Однако тем, кто видел, как мистер Димсдейл шел теперь в рядах процессии, казалось, что, ступив на берег Новой Англии, он никогда не проявлял такой энергии в походке и осанке, как сейчас. Его шаг был тверд, стан выпрямлен, а рука не покоилась зловеще на сердце. Все же если бы на священника взглянули более внимательно, то могли бы заметить, что эта энергия проистекала не от бодрости тела. Ее источником была бодрость духа, которую он обрел с помощью ангелов. А может быть, ее породило то могучее сердечное лекарство, которое готовится только в горниле серьезного и долгого раздумья. Или, возможно, на его чувствительную натуру благотворно действовали громкие и пронзительные звуки музыки, которые, поднимаясь ввысь, вздымали его на своих волнах. Однако мистер Димсдейл смотрел перед собой таким отрешенным взглядом, что можно было усомниться даже в том, слышит ли он вообще эту музыку. Его тело двигалось вперед с необычной энергией. Но где был его разум? Од был далеко, и глубоко погружен в себя, ибо производил смотр тем величественным мыслям, которые готовился поведать. Поэтому пастор ничего не видел, ничего не слышал, ничего не замечал из того, что творилось вокруг него; только дух поддерживал слабое тело и нес, не чувствуя тяжести и превращая его в такой же дух, как он сам. Люди большого ума, но болезненные и слабые, обладают этой способностью к мгновенному и могучему напряжению: они вкладывают в него всю жизненную силу многих дней, а потом столько же дней лежат в изнеможении.
Гестер Прин, не сводившая глаз с пастора, почувствовала, что ею овладевает мрачное предчувствие. Она сама не могла бы объяснить его причину, но видела, что пастор теперь бесконечно далек, недосягаем для нее. А ведь ей нужен был лишь один его взгляд!

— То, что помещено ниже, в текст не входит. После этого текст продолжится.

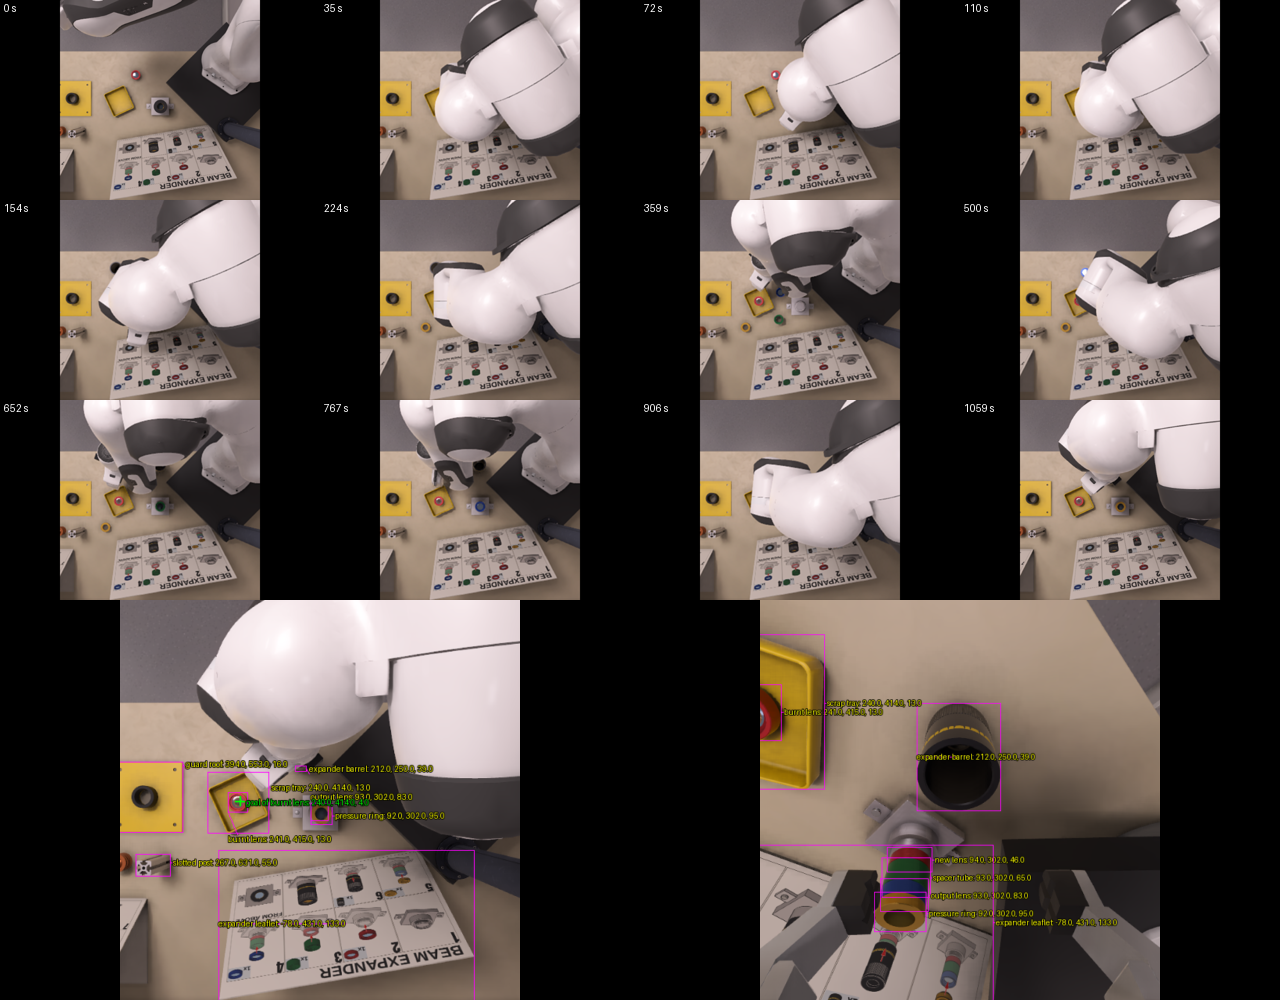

Она вспоминала темный лес с маленькой уединенной лощиной любви и страданий, заросший мхом ствол дерева, на котором они сидели рука об руку, их печальные и страстные речи, сливавшиеся с меланхоличным журчанием ручья. Как хорошо они тогда понимали друг друга! И это тот самый человек? Она с трудом узнавала его! Он, гордо прошедший мимо под громкие звуки музыки вслед за почтенными и именитыми гражданами; он, такой далекий и недоступный, особенно теперь, когда между ними была вереница чуждых ей мыслей, волновавших его! Она с тоской поняла, что все было миражем и что, как бы она о том ни мечтала, между ней и священником не могло быть настоящей душевной близости. И так много от женщины было в Гестер, что она не могла простить пастору, — особенно в эту минуту, когда тяжелая поступь их судьбы слышалась ближе, и ближе, и ближе, — что он ушел из их общего мира, в то время как она ощупью брела во тьме, протягивая холодные руки и не находя друга.